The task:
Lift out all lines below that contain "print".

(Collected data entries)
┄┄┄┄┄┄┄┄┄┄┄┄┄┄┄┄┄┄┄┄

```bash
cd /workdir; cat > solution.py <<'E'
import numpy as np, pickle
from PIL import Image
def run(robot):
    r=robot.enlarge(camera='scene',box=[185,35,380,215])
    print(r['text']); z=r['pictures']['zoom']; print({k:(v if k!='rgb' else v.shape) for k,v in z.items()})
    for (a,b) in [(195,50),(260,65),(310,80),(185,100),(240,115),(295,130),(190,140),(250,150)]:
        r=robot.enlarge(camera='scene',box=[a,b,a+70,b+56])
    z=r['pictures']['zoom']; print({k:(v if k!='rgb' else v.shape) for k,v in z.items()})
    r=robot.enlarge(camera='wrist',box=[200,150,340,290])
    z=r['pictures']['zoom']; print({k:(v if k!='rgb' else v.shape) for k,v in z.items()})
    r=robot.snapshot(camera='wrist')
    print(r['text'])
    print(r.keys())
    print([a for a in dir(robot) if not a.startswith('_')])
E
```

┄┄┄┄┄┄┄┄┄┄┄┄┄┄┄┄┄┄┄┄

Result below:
    print(r['text']); z=r['pictures']['zoom']; print({k:(v if k!='rgb' else v.shape) for k,v in z.items()})
    z=r['pictures']['zoom']; print({k:(v if k!='rgb' else v.shape) for k,v in z.items()})
    z=r['pictures']['zoom']; print({k:(v if k!='rgb' else v.shape) for k,v in z.items()})
    print(r['text'])
    print(r.keys())
    print([a for a in dir(robot) if not a.startswith('_')])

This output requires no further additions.